Iran, likewise, accuses the world powers of imposing their own unacceptable preconditions and mishandling the negotiations by insisting that Iran give up its most sensitive nuclear work at the outset, but offering virtually no relief from sanctions or other punitive measures.
New intelligence
The IAEA resolution comes after the Associated Press this week reported that the agency has received new intelligence from Israel, the US, and two other nations that indicated Iran "has advanced its work on calculating the destructive power of an atomic warhead through a series of computer models it ran sometime within the past three years."
The AP report stated: "Such computer mock-ups typically assess how high explosives compress fissile warhead material, setting off the chain reaction that results in a nuclear explosion."
Iran has dismissed past intelligence documents about previous alleged nuclear weapons-related work as fabrications.
In the background has been the steady drumbeat of Israel urging military action. This week Mr. Netanyahu stepped up his rhetoric, aiming at President Obama's diplomatic approach, and the White House effort to ensure that Israel does not launch a strike.

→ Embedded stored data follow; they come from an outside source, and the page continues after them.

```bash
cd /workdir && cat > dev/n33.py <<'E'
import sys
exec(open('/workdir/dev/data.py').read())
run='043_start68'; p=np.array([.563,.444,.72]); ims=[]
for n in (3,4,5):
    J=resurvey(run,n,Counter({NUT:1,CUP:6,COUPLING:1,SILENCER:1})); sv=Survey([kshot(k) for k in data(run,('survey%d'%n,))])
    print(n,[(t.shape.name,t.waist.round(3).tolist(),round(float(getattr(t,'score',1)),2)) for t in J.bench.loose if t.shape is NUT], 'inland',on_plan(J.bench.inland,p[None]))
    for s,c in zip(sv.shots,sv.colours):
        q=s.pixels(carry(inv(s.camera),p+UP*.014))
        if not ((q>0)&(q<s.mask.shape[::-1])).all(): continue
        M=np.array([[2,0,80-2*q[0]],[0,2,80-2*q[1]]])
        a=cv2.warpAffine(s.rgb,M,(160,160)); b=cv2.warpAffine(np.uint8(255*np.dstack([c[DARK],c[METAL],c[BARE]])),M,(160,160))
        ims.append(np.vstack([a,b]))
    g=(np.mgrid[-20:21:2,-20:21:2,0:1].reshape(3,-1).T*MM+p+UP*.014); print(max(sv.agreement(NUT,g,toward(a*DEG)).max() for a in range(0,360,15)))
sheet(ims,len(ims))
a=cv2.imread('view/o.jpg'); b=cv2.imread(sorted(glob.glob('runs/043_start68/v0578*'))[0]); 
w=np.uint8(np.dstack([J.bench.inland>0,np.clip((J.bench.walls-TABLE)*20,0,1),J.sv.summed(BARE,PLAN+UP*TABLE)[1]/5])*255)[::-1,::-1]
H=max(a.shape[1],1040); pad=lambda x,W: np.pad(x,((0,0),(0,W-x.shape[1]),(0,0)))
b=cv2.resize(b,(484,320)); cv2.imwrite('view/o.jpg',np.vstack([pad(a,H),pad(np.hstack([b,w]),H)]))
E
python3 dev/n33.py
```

"The world tells Israel, 'Wait. There's still time,'" Netanyahu said on Tuesday. "And I say: 'Wait for what? Wait until when?' Those in the international community who refuse to put red lines before Iran don't have a moral right to place a red light before Israel."
Iranian officials dismiss Israeli threats, and routinely hurl their own counter-threats at the Jewish state. But Iran is facing greater challenges.
"The Iranians are regionally isolated and internationally exposed, and domestically they are scrambling," says Chubin of Carnegie. "All of that means they are weak, so they can either give in, or they can push back. And the answer is they are doing both.
"They are saying, 'Yes, let's meet, let's talk, let's be reasonable,' with the hope that they can get the Chinese and the Russians to say, 'Hey, Iran is being reasonable,' " says Chubin. "And the push back is in Syria" with declarations by top Iranian officials that they "will not allow" the regime to collapse.